Pédaler, ça pue ? On n’est pas forcément plus au frais à vélo. Le tee-shirt colle à la peau et pour peu que l’on soit équipé d’un sac à dos, il est impossible de cacher à ses collègues que l’on est arrivé au bureau en pédalant. Si le dress code de l’entreprise impose l’uniforme costume/tailleur, le vélo est même à bannir les jours de fortes chaleurs. L’argument est d’ailleurs avancé de temps à autre par les réfractaires à la bicyclette : « Quand chacun viendra avec son odeur le matin, considérera-t-on cela comme un progrès ? » interrogeait en substance un commentaire récent (et anonyme) sur ce blog.

Les écologistes seront furieux, mais le seul moyen de se rendre au travail sans transpirer, les jours de canicule, semble être la voiture climatisée. Ou éventuellement le scooter, qui présente l’avantage de fendre l’air, même s’il doit faire sacrément chaud sous le casque. Ces modes génèrent toutefois d’autres nuisances. La ville est encombrée, les pots d’échappement agressent le nez des piétons et dans la circulation, comme d’habitude, c’est la règle du plus fort qui l’emporte. Et puis, quand même, ces autos évoluant, toutes fenêtres fermées, dans un embouteillage monstre, c’est sacrément polluant.

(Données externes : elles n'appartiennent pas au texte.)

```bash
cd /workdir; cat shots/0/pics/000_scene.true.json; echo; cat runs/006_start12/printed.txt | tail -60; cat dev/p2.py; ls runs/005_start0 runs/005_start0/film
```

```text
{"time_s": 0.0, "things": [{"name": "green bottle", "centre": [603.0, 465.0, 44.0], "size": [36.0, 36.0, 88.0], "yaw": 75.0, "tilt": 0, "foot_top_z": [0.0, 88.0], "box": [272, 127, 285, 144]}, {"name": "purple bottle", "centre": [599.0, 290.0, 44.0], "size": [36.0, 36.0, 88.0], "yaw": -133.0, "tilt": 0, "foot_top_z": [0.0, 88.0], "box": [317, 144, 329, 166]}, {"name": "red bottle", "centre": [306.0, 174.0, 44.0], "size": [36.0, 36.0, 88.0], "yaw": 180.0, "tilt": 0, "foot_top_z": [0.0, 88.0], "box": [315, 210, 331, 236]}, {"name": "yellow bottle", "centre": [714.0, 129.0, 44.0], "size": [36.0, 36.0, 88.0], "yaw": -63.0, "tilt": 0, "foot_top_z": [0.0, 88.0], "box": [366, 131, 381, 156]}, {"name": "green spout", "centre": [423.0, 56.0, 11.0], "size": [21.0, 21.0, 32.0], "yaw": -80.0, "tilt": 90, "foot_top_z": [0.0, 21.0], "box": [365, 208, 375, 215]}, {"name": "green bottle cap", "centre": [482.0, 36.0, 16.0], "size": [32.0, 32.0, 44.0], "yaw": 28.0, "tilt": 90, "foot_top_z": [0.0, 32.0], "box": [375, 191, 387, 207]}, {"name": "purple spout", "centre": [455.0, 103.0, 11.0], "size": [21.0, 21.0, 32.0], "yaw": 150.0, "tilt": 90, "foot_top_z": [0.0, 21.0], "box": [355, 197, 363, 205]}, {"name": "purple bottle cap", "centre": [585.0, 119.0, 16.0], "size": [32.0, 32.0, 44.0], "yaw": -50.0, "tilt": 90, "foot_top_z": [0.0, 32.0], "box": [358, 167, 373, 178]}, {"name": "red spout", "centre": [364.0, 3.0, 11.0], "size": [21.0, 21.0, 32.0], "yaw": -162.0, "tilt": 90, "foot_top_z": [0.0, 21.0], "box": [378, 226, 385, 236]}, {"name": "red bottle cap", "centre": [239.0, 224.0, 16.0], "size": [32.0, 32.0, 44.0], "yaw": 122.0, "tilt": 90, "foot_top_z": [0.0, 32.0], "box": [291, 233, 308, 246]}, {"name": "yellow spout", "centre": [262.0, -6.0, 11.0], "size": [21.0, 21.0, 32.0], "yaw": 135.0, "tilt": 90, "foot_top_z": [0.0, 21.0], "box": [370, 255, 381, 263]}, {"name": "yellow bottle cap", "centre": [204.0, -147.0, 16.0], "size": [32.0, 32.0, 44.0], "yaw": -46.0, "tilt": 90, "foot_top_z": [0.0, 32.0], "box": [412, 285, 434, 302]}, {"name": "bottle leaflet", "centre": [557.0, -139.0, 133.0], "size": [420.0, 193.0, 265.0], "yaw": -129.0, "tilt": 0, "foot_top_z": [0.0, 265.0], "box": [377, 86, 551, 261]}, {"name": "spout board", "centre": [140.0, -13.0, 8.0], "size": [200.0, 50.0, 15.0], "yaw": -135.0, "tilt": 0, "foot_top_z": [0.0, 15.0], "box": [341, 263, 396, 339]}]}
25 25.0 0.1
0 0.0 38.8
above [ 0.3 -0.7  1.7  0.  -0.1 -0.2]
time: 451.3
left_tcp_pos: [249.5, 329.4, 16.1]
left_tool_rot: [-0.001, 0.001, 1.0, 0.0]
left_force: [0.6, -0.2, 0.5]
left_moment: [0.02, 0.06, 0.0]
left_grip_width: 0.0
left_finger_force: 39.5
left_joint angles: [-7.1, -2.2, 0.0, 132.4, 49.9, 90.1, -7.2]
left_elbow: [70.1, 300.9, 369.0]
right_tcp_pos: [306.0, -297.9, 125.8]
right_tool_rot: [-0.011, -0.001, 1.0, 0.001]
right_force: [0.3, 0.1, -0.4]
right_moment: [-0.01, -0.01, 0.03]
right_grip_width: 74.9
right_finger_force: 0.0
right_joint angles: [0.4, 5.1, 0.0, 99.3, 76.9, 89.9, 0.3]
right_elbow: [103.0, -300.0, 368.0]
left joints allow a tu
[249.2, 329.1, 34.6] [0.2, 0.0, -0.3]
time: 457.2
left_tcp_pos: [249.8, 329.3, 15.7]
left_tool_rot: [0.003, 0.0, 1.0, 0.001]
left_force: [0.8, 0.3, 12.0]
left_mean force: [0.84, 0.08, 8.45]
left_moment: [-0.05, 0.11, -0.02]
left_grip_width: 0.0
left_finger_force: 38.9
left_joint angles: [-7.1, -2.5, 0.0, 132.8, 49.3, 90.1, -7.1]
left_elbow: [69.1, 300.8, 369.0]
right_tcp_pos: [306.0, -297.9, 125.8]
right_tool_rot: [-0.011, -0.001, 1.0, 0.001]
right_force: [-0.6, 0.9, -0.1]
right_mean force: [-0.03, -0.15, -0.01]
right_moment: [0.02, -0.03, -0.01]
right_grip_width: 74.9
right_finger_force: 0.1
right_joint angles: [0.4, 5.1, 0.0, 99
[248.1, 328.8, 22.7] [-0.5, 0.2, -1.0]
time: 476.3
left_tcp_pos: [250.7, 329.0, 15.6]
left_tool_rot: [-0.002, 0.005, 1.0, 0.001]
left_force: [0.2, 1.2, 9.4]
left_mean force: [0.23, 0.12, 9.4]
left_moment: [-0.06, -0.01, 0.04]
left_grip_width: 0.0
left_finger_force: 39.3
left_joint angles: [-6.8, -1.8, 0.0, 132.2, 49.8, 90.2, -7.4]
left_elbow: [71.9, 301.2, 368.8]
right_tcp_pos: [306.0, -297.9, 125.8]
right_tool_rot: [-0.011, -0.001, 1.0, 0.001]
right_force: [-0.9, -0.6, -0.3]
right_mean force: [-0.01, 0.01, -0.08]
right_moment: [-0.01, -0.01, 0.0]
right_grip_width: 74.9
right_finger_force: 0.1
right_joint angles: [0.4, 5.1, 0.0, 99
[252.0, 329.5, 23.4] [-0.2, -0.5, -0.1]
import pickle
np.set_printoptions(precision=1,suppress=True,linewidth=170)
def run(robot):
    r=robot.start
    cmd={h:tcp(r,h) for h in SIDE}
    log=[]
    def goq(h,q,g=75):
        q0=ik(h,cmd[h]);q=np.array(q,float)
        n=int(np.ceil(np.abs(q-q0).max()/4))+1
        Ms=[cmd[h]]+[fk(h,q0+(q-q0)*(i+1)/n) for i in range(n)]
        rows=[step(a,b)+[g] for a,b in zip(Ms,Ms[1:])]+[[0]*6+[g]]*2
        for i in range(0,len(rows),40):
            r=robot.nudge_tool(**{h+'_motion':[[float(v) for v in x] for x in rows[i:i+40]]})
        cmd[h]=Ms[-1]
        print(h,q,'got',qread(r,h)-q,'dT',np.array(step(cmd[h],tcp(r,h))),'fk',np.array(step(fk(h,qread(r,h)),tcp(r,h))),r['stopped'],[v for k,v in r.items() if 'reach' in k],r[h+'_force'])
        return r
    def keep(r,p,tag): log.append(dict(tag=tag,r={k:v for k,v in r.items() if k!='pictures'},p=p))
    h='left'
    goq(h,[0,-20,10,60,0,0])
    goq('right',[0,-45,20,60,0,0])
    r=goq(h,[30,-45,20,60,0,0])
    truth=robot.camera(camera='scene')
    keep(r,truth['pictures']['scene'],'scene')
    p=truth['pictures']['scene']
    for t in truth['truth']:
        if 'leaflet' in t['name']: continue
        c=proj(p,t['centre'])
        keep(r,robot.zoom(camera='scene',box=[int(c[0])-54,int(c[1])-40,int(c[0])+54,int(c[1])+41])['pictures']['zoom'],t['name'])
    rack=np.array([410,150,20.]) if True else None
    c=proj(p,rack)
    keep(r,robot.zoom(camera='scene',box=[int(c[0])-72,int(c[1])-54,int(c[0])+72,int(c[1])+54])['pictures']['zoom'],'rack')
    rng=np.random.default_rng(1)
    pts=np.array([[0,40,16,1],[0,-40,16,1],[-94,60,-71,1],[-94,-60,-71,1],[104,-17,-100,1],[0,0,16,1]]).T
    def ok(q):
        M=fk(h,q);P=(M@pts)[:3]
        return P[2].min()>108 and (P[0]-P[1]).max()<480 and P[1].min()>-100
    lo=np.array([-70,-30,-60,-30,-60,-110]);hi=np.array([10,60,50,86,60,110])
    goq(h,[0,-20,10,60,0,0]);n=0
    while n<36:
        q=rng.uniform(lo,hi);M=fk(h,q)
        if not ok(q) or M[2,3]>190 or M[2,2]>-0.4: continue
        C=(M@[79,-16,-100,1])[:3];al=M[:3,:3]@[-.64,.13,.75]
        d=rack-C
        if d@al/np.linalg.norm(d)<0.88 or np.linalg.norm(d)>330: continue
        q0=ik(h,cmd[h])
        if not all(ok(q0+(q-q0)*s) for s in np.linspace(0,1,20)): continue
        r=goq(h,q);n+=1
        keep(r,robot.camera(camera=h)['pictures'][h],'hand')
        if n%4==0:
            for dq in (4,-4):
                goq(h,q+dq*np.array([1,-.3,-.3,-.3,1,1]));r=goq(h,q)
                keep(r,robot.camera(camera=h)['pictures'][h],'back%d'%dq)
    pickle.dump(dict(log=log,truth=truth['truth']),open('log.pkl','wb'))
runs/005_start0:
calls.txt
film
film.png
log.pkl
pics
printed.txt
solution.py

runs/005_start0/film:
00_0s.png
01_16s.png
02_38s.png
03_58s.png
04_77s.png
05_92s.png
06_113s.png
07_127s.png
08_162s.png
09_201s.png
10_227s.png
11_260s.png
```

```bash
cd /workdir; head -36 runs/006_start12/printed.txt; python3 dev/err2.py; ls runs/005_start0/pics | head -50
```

Des RER climatisés. D’autres solutions existent. Les transporteurs ont pris conscience qu’un bus ou un métro bondé, un jour de canicule, dévalorisait l’image des transports en commun. Plusieurs réseaux ont adopté la climatisation. A Cannes ou à Marseille, un agréable courant d’air frais salue les passagers dès qu’ils pénètrent dans un bus. La RATP énumère ses efforts ici. Ils consistent essentiellement à améliorer la ventilation des rames. On trouvera ici un article assez complet sur le sujet, même s’il date de 2010.

Le site de la RATP, le 1er juillet 2015.Dans le RER A, la régie parisienne a installé en 2011 de nouvelles rames, les « MI09 », équipées de « ventilation réfrigérée », car la climatisation se révèle « énergivore ». Tous les habitués ne sont pas convaincus. « Certains trains sont climatisés, d’autres pas, mais il est pratiquement impossible de les distinguer de l’extérieur, sauf aux fenêtres. Si elles sont fermées un jour de chaleur, c’est que le train est climatisé« , souligne Nicolas, qui prend la ligne tous les matins. On conseillera au transporteur une solution assez basique, mais qui fonctionne : indiquer sur une affichette que telle rame est climatisée alors qu’elle ne l’est pas. Ça marche. Cette méthode Coué est détaillée ici.

A vélo, « une bonne alimentation » pour ne pas trop suer. Les associations de cyclistes, de leur côté, réfléchissent depuis longtemps à la manière de concilier vélo et chaleur. L’installation de douches dans les locaux des entreprises fait partie de leurs revendications. Sur le site suisse HappyAds (désormais désactivé, NB 3/11/13) figurait une liste de conseils s’adressant aux néophytes du vélo par temps chaud : « ne pas aller trop vite, aller au boulot tôt le matin, rouler en T-shirt, puis, une fois arrivé, attendre 10 minutes d’avoir fini de transpirer. Ensuite se laver le corps avec un gant de toilette, ou mieux prendre une douche, et enfiler ses habits de la journée ». Enfin, « pour éviter les odeurs corporelles », le site conseille de privilégier « une bonne alimentation, ne pas manger trop de viande, de charcuterie ou de sel. Et boire beaucoup d’eau, au minimum 2 litres par jour ».

Sur le même forum, les cyclistes quotidiens se montrent intarissables sur la meilleure manière de contrer la chaleur… et les idées reçues. « Mes quelques collègues qui roulent 2 à 5 km à vélo ne se changent jamais, et ne sentent rien de particulier. Le seul collègue qui sent parfois fort est un gars stressé qui fait une heure de bagnole tout les matins », affirme un internaute, sous le pseudonyme « Velodumatin ».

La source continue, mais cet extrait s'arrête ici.